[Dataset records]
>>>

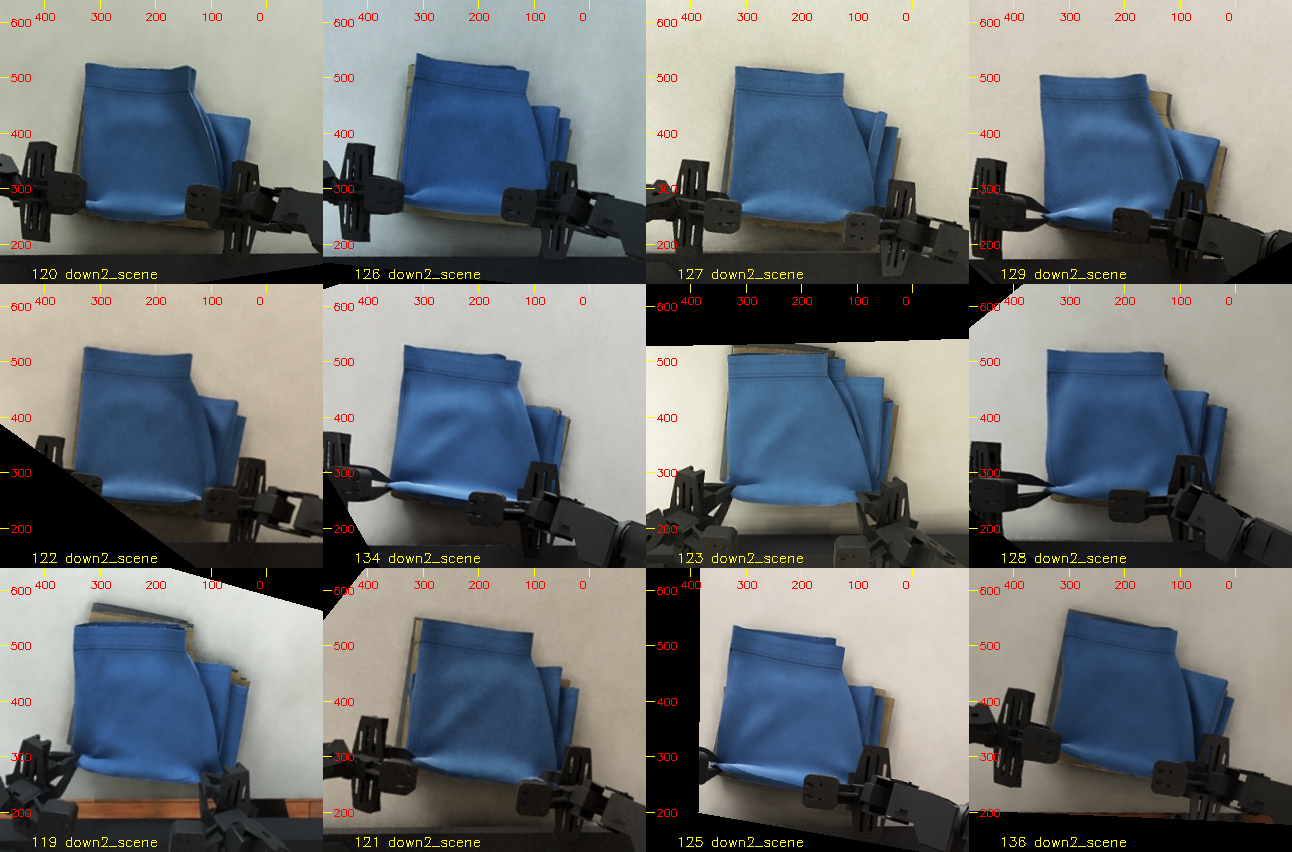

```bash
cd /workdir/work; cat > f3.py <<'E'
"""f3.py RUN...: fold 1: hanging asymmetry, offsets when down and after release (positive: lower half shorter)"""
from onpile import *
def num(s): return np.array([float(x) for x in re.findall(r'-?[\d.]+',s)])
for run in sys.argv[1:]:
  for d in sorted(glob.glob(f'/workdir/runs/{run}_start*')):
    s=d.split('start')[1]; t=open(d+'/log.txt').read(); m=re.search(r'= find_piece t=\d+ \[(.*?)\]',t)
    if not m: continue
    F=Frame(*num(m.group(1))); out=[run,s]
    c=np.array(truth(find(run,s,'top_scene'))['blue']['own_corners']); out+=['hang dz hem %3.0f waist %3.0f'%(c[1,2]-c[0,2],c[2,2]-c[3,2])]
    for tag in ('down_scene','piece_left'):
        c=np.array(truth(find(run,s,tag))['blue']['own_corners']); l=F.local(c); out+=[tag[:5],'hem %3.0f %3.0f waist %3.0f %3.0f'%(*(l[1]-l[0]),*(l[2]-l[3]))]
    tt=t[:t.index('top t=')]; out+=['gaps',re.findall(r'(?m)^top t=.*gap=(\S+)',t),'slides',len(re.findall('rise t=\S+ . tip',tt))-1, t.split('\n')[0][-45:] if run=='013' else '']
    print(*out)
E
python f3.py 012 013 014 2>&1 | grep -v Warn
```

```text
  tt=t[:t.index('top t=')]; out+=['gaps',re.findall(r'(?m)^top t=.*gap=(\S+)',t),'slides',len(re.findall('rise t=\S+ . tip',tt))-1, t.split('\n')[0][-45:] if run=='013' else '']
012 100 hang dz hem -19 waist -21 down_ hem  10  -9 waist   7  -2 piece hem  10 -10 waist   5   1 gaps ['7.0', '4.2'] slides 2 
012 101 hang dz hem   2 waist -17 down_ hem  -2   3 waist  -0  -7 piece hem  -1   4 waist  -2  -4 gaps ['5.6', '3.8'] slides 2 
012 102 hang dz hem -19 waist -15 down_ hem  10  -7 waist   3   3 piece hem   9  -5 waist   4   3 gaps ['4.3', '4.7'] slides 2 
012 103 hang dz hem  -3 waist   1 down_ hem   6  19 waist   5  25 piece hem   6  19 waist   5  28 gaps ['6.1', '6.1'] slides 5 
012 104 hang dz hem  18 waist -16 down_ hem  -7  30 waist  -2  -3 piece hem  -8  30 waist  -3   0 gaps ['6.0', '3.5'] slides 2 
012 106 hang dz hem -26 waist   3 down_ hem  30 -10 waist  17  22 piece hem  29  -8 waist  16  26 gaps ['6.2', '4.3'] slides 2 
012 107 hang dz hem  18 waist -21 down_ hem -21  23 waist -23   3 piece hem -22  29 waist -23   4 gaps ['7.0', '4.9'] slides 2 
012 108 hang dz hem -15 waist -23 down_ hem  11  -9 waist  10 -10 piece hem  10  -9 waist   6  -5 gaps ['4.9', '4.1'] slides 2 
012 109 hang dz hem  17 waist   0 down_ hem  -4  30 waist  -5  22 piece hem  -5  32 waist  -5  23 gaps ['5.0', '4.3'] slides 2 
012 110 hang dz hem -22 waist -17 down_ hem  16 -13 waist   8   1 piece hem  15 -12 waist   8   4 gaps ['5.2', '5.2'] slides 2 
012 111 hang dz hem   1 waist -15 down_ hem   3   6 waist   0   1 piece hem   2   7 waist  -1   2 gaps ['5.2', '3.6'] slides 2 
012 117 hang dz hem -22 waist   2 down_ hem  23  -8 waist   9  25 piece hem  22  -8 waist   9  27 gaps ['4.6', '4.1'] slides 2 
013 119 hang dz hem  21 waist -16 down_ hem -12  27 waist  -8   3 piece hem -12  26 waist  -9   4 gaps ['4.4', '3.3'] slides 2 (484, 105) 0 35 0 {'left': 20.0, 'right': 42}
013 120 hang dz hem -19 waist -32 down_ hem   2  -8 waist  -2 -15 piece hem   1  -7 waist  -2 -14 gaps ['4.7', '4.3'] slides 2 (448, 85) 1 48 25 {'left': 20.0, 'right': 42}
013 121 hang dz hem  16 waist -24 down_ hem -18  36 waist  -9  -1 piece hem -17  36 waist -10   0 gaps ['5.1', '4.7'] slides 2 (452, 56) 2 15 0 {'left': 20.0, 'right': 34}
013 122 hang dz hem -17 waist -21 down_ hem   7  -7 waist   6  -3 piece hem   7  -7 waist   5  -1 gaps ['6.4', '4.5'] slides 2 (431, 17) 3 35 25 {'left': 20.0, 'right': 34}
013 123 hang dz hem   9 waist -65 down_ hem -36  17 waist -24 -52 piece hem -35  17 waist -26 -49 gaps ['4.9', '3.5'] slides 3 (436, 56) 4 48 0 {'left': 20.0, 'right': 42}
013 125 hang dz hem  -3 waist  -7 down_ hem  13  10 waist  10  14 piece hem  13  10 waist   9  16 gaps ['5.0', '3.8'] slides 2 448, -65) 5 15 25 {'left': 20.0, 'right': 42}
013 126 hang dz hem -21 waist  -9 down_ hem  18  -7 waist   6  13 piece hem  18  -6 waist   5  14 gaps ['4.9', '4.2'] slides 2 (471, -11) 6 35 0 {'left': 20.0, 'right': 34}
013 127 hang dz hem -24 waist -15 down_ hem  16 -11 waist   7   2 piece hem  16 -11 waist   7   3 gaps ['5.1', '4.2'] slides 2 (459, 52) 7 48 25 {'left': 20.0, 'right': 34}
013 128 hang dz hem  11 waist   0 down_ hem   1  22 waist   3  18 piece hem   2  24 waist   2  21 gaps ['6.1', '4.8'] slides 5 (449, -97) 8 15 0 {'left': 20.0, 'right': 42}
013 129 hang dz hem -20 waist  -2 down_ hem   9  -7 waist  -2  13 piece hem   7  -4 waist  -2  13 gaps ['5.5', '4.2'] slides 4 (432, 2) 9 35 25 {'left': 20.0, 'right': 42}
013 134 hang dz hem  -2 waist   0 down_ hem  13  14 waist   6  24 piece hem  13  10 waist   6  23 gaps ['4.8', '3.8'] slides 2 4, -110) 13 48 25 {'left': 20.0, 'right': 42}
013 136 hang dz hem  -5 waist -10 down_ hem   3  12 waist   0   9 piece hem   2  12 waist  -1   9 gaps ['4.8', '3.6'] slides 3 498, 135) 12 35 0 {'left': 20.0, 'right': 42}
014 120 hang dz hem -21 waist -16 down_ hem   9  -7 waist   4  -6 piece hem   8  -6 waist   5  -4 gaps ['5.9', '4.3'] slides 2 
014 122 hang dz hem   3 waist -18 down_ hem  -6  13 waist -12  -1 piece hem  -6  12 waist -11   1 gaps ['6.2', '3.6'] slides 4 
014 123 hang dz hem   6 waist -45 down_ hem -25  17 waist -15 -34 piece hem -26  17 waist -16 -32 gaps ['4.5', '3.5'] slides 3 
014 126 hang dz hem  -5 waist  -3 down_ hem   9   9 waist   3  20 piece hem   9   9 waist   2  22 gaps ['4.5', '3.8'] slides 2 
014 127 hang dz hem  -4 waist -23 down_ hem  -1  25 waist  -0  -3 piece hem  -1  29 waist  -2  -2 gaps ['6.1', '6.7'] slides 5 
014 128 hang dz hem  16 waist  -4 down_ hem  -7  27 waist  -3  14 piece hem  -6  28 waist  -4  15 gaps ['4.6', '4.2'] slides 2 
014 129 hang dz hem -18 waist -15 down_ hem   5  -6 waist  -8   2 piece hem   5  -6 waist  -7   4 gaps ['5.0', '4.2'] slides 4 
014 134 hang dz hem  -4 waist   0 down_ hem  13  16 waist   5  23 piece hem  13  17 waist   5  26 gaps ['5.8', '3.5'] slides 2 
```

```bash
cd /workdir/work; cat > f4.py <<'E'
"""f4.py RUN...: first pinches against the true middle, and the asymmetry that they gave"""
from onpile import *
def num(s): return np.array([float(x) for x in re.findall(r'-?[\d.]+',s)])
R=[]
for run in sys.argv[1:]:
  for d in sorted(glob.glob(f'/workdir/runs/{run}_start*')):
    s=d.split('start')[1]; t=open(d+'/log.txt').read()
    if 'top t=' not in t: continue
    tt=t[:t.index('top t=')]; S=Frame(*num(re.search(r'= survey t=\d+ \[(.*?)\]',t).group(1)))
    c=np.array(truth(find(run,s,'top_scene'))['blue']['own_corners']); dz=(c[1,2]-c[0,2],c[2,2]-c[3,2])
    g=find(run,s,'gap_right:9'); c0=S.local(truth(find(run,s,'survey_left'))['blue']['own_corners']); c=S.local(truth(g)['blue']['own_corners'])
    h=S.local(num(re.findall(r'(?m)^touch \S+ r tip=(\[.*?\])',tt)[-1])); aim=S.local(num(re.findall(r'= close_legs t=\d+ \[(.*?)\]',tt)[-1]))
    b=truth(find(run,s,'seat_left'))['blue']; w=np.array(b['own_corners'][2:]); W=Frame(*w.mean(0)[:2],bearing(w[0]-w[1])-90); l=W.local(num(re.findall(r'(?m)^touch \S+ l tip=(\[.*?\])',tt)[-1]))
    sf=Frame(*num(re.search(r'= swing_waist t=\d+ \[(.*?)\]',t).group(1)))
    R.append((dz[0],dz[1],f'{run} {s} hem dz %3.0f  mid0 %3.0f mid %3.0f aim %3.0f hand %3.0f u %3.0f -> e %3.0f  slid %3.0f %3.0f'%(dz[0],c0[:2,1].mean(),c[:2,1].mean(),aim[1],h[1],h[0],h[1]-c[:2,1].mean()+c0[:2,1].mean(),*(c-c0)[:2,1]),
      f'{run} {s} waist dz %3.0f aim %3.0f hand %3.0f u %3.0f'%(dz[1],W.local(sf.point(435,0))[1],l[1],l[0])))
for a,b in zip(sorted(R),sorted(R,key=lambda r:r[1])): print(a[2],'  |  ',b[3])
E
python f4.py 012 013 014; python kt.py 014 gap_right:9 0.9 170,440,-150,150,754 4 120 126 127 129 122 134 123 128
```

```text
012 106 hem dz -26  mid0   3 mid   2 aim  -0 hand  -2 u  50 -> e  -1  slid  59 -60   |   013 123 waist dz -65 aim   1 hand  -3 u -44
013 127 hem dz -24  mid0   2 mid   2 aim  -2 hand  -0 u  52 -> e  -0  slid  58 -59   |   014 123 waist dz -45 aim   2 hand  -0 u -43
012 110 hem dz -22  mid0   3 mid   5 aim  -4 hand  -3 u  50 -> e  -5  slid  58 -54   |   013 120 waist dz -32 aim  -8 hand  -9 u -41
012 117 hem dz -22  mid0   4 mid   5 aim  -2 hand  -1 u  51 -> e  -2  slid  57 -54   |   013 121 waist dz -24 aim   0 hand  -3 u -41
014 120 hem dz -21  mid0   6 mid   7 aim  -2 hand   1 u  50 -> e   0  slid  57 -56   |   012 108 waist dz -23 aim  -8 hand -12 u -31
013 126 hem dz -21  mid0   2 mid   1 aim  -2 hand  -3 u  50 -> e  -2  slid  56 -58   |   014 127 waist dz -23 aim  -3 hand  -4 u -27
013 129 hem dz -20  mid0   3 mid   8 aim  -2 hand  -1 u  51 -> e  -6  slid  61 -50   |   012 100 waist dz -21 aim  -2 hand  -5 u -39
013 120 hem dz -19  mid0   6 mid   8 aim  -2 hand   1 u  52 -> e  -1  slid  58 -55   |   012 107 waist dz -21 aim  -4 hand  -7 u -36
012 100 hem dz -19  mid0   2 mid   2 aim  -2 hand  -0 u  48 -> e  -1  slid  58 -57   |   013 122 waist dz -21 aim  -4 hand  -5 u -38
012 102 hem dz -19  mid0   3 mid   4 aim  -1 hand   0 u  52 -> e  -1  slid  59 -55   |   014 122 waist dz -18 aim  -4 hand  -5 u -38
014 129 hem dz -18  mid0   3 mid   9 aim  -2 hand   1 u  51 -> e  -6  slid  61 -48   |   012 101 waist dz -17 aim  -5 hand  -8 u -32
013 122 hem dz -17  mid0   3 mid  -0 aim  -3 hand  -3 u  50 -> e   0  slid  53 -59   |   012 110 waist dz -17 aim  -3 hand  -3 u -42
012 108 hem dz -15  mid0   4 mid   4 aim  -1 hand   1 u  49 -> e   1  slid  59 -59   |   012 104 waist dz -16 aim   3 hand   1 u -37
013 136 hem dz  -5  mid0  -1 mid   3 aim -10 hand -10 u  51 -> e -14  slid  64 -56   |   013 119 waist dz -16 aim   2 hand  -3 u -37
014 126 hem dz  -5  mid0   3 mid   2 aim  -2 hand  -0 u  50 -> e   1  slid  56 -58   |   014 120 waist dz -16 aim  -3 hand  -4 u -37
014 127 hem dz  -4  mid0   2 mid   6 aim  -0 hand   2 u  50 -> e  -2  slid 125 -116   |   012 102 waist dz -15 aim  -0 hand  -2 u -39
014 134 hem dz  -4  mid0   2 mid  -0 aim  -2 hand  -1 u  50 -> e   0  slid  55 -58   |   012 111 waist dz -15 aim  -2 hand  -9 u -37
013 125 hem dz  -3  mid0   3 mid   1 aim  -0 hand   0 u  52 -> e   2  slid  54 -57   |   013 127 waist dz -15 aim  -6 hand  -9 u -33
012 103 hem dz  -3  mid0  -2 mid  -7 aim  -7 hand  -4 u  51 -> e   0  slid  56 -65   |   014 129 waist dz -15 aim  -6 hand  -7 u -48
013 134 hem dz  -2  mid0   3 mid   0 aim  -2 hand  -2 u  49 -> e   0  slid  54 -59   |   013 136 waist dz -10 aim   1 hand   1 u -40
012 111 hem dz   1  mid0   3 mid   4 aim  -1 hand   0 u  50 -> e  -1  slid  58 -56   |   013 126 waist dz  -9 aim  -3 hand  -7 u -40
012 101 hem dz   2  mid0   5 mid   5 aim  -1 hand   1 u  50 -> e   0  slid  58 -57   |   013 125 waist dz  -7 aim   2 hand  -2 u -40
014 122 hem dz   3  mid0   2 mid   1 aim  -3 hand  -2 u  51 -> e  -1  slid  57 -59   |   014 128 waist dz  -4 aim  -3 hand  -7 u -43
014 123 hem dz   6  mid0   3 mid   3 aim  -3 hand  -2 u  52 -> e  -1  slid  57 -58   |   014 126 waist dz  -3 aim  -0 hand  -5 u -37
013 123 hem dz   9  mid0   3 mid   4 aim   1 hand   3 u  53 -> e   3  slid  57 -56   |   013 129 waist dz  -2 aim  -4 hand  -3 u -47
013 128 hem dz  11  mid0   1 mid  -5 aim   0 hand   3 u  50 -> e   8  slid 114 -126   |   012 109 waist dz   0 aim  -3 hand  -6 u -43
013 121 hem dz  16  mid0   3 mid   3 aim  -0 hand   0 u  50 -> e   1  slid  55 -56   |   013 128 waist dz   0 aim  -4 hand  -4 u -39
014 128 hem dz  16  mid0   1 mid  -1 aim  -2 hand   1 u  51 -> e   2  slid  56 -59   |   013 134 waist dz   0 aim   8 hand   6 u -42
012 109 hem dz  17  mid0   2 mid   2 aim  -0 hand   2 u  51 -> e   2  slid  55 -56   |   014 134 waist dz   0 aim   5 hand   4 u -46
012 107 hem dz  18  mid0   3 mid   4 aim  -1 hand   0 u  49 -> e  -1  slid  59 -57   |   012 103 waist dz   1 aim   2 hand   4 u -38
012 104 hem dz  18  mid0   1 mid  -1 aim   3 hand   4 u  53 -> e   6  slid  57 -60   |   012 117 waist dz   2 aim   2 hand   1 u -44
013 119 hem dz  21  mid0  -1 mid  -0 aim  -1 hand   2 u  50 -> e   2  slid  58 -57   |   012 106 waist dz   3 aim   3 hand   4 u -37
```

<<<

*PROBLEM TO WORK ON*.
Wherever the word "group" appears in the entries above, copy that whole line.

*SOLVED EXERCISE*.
    F=Frame(*num(m.group(1))); out=[run,s]
    tt=t[:t.index('top t=')]; S=Frame(*num(re.search(r'= survey t=\d+ \[(.*?)\]',t).group(1)))
    sf=Frame(*num(re.search(r'= swing_waist t=\d+ \[(.*?)\]',t).group(1)))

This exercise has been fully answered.